TAKKEN
宅地建物取引士の問題解説
問題
法定相続分に関する次の記述のうち、民法の規定によれば最も適切なものはどれか。
- ア 被相続人に配偶者と直系尊属がいる場合、配偶者の相続分は2分の1、直系尊属の相続分は2分の1である。
- イ 被相続人に配偶者と兄弟姉妹がいる場合、配偶者の相続分は3分の2である。
- ウ 子が複数いる場合、長子の相続分は他の子の相続分より多い。
- エ 被相続人に配偶者と子がいる場合、配偶者及び子の相続分は、それぞれ2分の1である。
出典:オリジナル問題|参考範囲:民法・借地借家法・区分所有法・不動産登記法(2026年4月1日現在施行の法令)、国土交通省・法務省の公表資料、不動産適正取引推進機構の試験要綱・出題範囲
正解と解説
正解:被相続人に配偶者と子がいる場合、配偶者及び子の相続分は、それぞれ2分の1である。

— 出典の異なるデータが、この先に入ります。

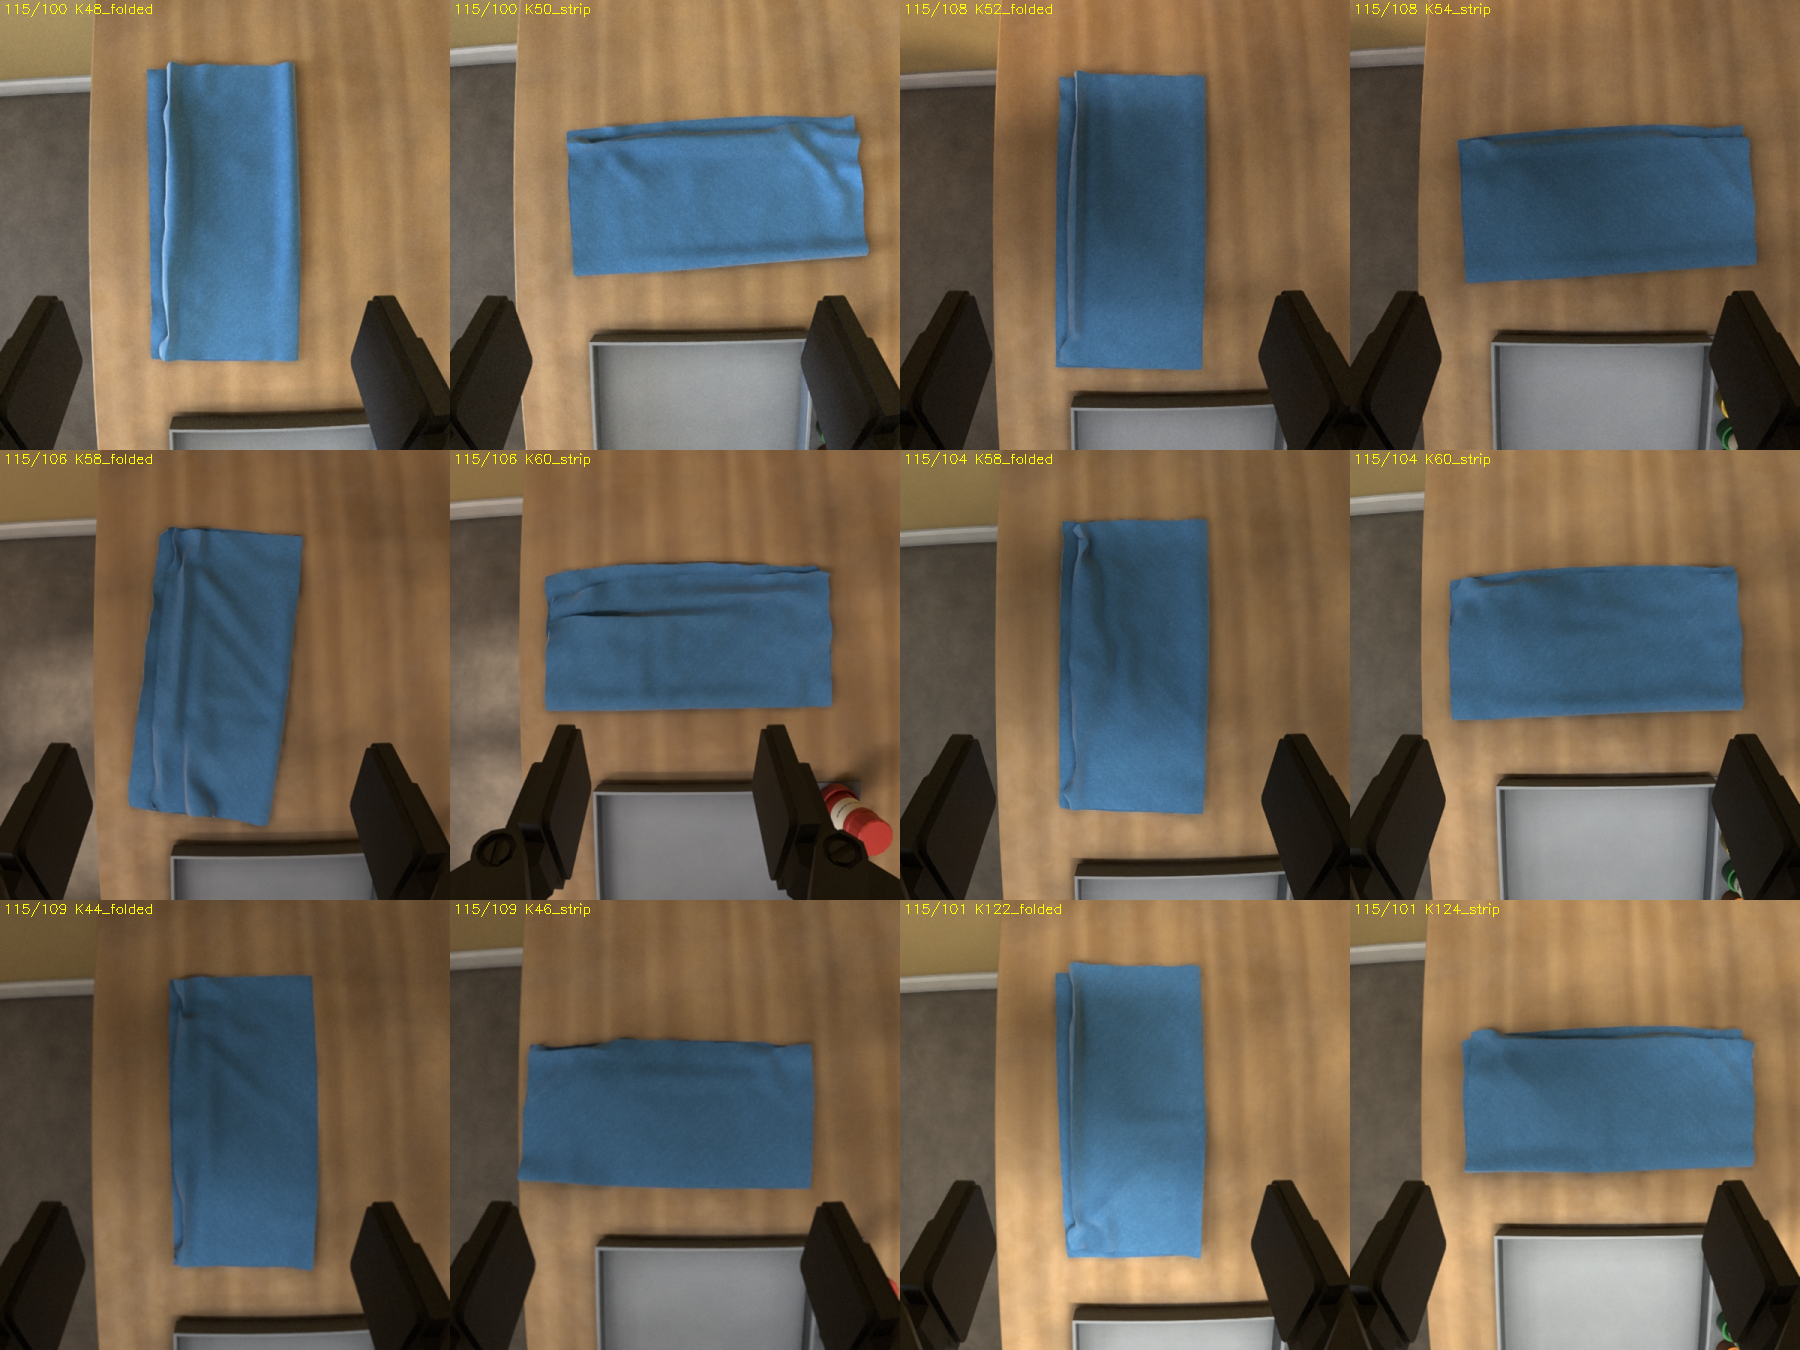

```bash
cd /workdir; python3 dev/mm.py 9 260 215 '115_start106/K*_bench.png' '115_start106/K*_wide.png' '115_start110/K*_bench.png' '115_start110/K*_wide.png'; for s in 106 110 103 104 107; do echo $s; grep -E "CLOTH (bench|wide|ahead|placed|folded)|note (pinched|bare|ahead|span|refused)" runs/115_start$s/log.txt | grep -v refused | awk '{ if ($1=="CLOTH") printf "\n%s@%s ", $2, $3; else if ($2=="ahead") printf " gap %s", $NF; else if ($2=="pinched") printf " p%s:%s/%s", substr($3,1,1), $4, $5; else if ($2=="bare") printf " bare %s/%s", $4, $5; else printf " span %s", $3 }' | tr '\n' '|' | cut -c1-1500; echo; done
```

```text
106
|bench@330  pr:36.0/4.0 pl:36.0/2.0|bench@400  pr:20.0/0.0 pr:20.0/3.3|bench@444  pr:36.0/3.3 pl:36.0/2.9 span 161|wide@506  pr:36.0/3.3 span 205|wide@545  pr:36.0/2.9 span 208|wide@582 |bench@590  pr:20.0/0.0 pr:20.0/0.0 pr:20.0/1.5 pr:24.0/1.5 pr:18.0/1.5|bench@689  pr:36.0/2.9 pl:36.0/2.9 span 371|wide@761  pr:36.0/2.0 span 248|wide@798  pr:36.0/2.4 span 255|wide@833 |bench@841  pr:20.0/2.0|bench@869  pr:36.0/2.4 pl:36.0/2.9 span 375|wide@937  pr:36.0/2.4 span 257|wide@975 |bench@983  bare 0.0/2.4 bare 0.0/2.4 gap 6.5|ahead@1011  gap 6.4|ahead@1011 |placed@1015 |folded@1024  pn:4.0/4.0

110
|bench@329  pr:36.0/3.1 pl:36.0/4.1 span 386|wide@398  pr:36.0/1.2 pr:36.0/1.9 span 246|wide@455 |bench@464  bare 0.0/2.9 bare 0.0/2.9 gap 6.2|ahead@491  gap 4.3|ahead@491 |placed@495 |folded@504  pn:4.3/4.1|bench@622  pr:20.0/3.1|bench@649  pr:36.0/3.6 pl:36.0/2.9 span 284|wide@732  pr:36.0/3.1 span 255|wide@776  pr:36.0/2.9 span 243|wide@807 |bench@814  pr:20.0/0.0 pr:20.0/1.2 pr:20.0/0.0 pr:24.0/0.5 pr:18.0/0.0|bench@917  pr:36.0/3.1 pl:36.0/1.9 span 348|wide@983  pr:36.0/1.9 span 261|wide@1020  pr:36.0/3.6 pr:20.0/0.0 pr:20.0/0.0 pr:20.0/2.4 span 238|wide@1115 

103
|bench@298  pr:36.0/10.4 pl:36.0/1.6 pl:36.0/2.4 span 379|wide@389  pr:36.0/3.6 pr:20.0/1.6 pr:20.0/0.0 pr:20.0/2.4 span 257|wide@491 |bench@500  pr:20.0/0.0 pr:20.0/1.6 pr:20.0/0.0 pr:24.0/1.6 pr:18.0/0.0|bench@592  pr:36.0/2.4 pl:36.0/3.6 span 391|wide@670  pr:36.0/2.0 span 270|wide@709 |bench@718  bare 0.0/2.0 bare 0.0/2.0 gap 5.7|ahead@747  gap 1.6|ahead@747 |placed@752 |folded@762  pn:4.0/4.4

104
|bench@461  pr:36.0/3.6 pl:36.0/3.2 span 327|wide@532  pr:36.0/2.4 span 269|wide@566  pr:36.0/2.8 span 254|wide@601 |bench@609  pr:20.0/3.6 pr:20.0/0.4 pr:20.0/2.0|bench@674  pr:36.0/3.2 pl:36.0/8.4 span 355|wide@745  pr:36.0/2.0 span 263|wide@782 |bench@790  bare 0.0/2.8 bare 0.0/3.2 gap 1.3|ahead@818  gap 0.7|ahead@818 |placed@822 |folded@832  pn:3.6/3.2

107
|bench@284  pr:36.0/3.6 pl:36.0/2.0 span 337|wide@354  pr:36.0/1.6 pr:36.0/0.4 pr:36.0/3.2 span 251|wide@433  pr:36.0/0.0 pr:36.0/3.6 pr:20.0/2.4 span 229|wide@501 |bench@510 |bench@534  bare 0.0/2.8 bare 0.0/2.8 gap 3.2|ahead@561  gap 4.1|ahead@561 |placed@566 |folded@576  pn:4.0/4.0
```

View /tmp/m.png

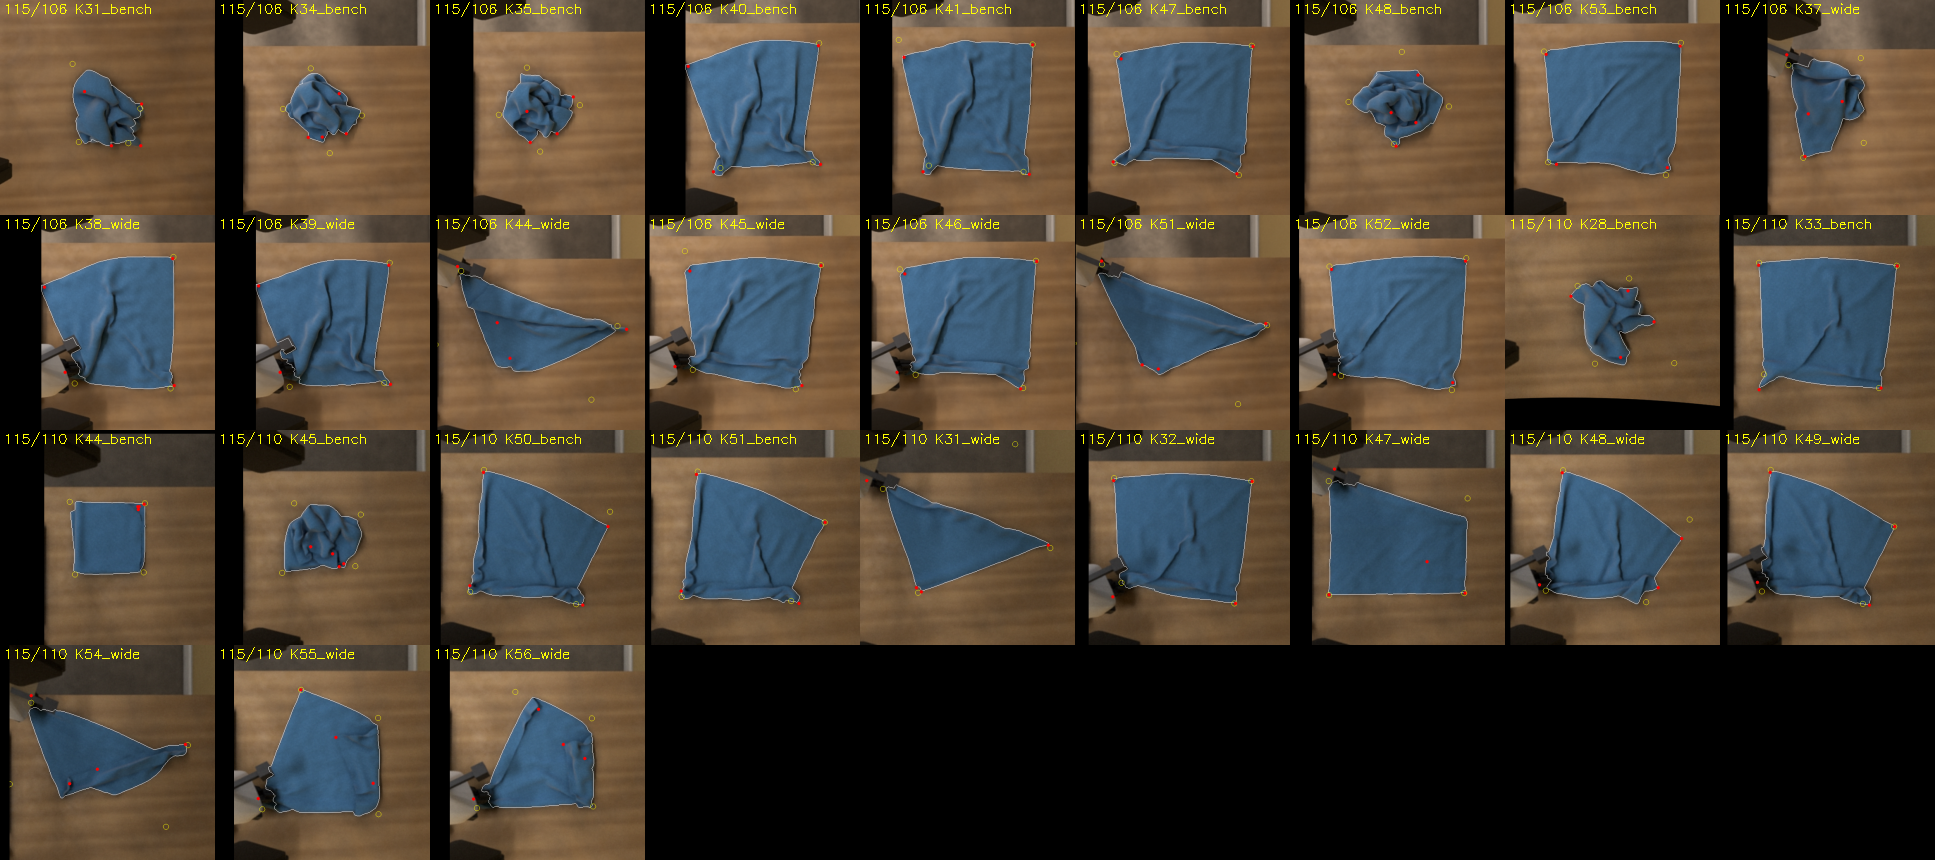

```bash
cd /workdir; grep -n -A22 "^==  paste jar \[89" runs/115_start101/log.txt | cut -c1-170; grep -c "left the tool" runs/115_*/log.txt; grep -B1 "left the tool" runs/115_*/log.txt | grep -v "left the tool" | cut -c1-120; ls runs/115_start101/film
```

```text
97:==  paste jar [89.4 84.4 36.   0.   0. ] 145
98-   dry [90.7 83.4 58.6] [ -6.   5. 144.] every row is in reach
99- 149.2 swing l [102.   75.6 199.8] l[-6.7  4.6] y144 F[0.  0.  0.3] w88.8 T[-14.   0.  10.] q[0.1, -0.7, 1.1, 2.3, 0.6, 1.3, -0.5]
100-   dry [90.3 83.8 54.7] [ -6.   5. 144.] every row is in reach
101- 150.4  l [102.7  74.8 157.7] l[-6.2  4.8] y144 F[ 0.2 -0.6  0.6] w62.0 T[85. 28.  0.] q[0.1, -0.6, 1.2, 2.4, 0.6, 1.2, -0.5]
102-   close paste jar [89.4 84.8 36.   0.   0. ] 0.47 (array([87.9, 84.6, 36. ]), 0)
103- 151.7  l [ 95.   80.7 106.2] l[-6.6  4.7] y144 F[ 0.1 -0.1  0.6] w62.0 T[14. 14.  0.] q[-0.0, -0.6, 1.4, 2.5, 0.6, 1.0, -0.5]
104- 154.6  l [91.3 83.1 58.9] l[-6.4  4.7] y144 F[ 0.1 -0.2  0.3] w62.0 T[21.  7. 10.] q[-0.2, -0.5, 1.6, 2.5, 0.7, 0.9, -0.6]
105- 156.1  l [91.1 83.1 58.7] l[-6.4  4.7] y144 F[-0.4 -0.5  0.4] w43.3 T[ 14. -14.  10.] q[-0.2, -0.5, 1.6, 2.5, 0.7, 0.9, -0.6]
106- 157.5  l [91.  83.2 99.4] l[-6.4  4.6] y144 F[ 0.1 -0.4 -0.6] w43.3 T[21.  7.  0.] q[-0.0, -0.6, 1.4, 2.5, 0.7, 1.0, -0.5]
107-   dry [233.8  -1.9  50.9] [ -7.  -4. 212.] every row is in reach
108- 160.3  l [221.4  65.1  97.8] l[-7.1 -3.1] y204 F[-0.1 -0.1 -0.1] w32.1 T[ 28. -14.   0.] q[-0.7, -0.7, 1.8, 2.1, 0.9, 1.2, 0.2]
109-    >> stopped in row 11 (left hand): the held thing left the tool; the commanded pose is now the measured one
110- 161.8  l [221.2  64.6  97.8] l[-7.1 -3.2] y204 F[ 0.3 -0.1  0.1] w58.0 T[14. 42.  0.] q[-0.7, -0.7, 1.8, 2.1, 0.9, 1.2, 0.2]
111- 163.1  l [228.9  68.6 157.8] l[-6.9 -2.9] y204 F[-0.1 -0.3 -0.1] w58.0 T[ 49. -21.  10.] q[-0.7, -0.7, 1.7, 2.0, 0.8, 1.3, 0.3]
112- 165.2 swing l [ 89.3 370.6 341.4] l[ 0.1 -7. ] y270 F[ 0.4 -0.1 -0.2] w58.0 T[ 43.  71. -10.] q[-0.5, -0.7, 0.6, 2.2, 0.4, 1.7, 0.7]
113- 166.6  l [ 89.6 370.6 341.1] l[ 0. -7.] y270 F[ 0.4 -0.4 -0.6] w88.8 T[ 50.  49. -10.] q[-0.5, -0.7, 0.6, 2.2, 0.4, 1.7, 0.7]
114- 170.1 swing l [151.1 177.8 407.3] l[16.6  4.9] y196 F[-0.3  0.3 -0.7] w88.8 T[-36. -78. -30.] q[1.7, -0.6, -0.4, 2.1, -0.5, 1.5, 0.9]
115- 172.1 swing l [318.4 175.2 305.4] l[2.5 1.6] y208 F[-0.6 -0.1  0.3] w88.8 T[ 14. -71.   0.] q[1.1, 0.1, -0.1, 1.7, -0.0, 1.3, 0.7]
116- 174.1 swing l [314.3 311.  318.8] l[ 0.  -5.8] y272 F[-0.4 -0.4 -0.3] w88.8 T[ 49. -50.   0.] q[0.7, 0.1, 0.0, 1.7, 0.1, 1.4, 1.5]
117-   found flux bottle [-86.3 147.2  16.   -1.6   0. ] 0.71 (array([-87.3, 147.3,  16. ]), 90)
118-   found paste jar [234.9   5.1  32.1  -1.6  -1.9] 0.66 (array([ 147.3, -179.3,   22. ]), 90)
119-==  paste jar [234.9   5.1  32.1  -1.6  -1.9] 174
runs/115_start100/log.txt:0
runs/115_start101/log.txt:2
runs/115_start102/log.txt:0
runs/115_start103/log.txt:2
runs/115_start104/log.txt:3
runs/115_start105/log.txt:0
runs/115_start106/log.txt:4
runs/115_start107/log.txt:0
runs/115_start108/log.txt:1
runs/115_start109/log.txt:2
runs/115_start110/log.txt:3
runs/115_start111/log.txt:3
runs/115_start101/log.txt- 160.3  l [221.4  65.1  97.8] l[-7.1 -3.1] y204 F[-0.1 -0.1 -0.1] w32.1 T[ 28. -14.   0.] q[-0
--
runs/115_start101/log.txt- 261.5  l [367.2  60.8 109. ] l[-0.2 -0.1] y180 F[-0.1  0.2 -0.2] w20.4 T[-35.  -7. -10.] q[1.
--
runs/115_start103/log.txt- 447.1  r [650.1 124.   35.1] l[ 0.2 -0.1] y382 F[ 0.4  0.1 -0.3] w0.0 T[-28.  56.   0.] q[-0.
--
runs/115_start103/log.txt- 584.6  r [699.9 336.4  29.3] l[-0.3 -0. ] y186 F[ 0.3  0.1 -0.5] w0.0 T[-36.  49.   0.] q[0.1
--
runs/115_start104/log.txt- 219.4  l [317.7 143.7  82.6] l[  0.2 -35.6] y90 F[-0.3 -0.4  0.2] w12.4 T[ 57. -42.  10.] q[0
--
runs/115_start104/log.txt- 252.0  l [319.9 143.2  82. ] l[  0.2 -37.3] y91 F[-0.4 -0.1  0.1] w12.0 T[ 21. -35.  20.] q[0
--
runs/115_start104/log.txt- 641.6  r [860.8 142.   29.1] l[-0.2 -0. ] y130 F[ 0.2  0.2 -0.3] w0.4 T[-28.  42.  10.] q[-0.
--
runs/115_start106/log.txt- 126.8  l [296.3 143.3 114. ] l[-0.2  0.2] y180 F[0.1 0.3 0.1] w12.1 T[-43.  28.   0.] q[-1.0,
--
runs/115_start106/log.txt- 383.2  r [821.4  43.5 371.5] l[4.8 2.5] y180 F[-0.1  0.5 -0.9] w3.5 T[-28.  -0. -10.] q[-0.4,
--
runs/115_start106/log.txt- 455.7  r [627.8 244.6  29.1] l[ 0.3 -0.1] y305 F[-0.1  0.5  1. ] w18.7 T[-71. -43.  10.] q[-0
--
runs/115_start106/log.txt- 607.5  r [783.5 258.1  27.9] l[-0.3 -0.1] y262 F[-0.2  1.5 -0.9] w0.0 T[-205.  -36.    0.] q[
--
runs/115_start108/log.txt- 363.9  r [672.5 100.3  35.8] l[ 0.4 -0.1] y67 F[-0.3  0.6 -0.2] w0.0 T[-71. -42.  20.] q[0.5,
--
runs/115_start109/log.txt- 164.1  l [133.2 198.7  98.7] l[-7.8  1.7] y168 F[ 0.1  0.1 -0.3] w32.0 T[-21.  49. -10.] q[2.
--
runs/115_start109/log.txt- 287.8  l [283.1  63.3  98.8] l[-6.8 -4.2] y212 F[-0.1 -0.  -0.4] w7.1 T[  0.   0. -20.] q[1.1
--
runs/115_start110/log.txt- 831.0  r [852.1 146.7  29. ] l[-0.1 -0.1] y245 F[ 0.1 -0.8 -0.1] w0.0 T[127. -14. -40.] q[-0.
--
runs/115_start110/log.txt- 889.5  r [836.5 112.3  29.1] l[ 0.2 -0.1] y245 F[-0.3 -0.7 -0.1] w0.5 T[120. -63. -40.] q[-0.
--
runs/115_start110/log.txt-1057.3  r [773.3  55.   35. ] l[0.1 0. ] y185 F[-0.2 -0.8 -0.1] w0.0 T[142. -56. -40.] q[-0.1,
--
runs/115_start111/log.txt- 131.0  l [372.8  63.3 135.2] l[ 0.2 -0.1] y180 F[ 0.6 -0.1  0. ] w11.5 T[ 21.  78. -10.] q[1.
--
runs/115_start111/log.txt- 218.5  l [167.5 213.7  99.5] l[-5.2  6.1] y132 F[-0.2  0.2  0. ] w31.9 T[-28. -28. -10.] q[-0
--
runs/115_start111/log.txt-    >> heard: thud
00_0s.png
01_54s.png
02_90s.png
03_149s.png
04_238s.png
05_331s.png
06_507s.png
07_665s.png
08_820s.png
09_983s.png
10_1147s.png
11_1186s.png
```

解説:法定相続分は、遺言がない場合に誰がどれだけ相続するかをあらかじめ決めておくための物差しです。配偶者と子のときは各2分の1、配偶者と直系尊属のときは配偶者3分の2・直系尊属3分の1、配偶者と兄弟姉妹のときは配偶者4分の3・兄弟姉妹4分の1です。そして、同順位の子が複数いるときは原則として均等に分けます。したがって、エが最も適切です。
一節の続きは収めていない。